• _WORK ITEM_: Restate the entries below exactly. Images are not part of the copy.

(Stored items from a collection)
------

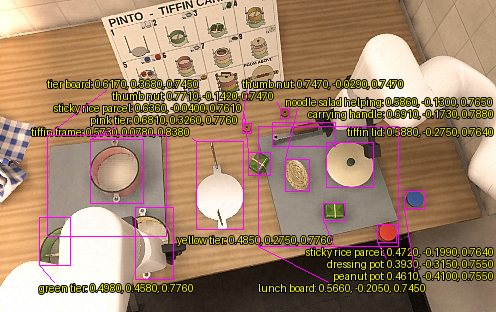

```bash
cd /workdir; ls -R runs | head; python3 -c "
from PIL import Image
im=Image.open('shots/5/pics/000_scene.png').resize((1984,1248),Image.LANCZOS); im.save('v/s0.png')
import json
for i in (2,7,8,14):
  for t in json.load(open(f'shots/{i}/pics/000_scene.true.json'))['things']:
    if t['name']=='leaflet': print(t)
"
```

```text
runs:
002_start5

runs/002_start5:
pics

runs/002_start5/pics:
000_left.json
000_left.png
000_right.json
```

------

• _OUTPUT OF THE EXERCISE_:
```bash
cd /workdir; ls -R runs | head; python3 -c "
from PIL import Image
im=Image.open('shots/5/pics/000_scene.png').resize((1984,1248),Image.LANCZOS); im.save('v/s0.png')
import json
for i in (2,7,8,14):
  for t in json.load(open(f'shots/{i}/pics/000_scene.true.json'))['things']:
    if t['name']=='leaflet': print(t)
"
```

```text
runs:
002_start5

runs/002_start5:
pics

runs/002_start5/pics:
000_left.json
000_left.png
000_right.json
```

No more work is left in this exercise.